Curious & Adaptable: You actively follow changes in editing styles, digital formats, platform behaviour, music trends, motion design, and visual culture. You are willing to learn new techniques instead of repeating the same editing formula.
Comfortable with Technology: You are open to using AI-assisted editing, transcription, clean-up, generative visuals, and automation tools where they can improve speed or execution. These tools should support your creative judgement, not replace it.
- 2+ years of professional video editing experience, preferably within a creative, digital, production, or advertising agency.
- Strong command of Adobe Premiere Pro or DaVinci Resolve.
- Working knowledge of Adobe After Effects for motion graphics, animation, compositing, and visual enhancements.
- Good understanding of storytelling, pacing, shot selection, music, typography, and visual continuity.
- Experience editing social media content, digital advertisements, brand films, interviews, podcasts, and campaign videos.
- Ability to work across vertical, horizontal, and square formats.
- Practical understanding of colour correction, audio clean-up, subtitles, codecs, export settings, and platform specifications.
- Ability to manage multiple projects and revisions within tight timelines.
- Strong portfolio or showreel demonstrating both creative range and technical quality.
- Basic knowledge of Photoshop, Illustrator, or other design tools will be an advantage.
You only know the software: You can operate editing tools but struggle to understand storytelling, pacing, audience attention, or why one edit works better than another.
You require frame-by-frame instructions: You wait for someone else to make every creative decision and are uncomfortable suggesting better cuts, references, music, or visual treatments.
You use the same editing style for everything: Every reel, brand film, podcast, and advertisement ends up with the same transitions, sound effects, pacing, and visual language.
You struggle with feedback: You take revisions personally, repeatedly miss comments, or make changes without understanding how they affect the complete film.

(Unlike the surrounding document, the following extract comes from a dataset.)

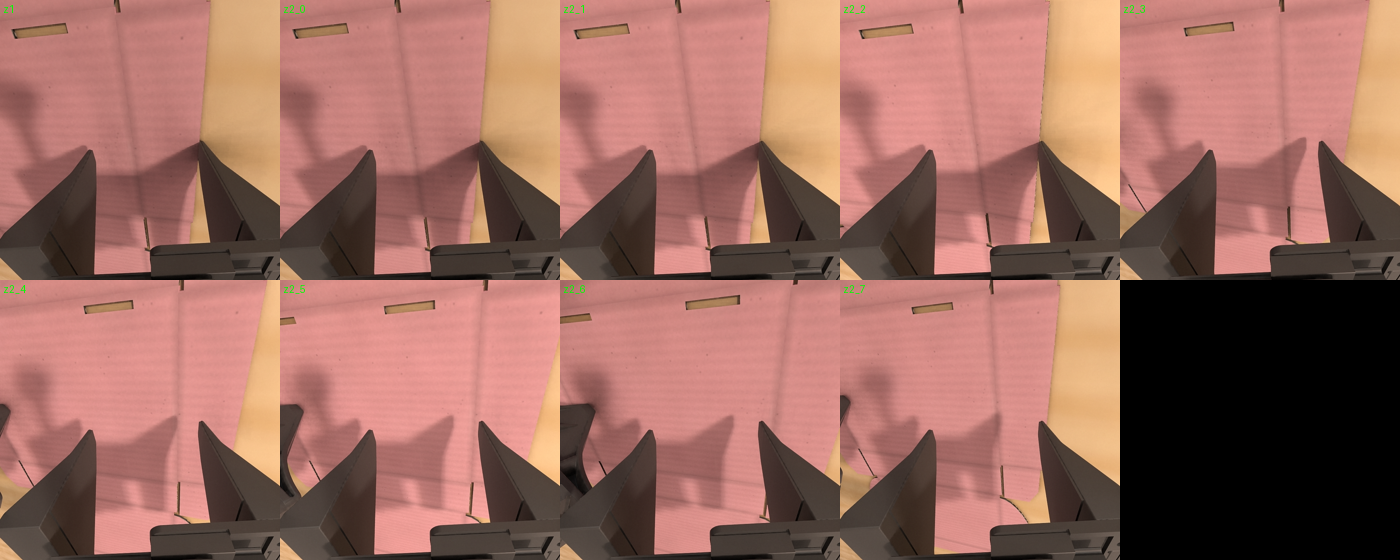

You compromise on file discipline: Your project files, versions, raw footage, and exports are poorly organised, making collaboration and future revisions unnecessarily difficult.
You disappear when timelines get tight: You avoid communicating delays, raise issues too late, or depend on constant follow-ups to complete assigned work.
You prioritise effects over the idea: You add unnecessary transitions, animations, and visual treatments even when they distract from the story or the brand.